Friday, March 14, 2014

Savouring the Sweetness of Entitlement

   “Don't hesitate to satisfy your needs; indeed, expand your needs and demand more.”
The Russian writer Fyodor Dostoyevsky expressed that greedy thought in his novel The Brothers Karamazov 125 years ago.
   Dostoyevsky’s words have become a mantra for politicians and others who consider themselves important enough to suck up entitlements as thoroughly as a sewer vacuums. Examples of demanding more and taking more stretch from sea to shining sea, notably in government and politics.
   There is the Canadian Senate expense account scandal, of course, and the outrage about Alberta Premier Aliston Redford’s air travel expenses.
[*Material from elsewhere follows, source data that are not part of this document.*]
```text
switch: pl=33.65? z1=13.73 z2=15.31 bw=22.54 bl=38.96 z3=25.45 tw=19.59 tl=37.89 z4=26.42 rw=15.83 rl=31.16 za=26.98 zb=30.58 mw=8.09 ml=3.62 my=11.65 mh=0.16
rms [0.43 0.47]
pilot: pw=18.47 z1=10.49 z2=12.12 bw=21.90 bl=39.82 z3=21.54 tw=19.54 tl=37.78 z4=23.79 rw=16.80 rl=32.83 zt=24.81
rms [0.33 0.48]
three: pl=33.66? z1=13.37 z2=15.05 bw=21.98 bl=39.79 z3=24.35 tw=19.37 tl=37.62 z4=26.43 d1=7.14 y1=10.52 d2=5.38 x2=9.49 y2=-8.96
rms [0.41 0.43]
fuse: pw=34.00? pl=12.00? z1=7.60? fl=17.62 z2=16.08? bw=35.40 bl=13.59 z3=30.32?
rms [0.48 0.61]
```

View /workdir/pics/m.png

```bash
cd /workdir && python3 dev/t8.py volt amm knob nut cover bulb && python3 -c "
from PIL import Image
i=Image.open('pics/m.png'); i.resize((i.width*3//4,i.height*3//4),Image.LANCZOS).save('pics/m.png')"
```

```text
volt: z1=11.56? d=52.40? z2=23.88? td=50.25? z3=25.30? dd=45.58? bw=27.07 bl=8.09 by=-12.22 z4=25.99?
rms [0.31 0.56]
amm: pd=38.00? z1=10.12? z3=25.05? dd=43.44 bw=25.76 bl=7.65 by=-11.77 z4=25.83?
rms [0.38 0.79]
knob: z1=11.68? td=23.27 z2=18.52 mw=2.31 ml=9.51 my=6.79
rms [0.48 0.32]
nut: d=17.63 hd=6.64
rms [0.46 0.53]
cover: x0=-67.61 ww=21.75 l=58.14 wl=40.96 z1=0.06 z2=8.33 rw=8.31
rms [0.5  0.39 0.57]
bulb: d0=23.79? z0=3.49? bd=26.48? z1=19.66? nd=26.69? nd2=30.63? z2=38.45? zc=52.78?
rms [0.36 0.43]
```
The Commissioner of the Royal Canadian Mounted Police apologized and had to pay back the cost of using on-duty RCMP officers as an honour guard for his marriage to a senior Ottawa bureaucrat.
   A fresh example is found at the Canadian Broadcasting Corp. Its president Hubert Lacroix has apologized for claiming $30,000 in expenses to which he wasn’t entitled. He says it was a careless error. If you can’t figure out your expense account, what are you doing running the CBC?
   Also, it’s been revealed that the CBC’s millionaire news reader Peter Mansbridge took big bucks to speak to petroleum producers. The Toronto Sun said the speaking fee was $28,000. In my journalistic world the only people you take money from are your employers. Mansbridge said it’s OK because all his paid speaking engagements are cleared by CBC senior management, which includes the president who can’t figure out his own expenses correctly.
   We live in a country where the elite and people in power have become so blinded by entitlement that they have difficulty seeing the difference between right and wrong.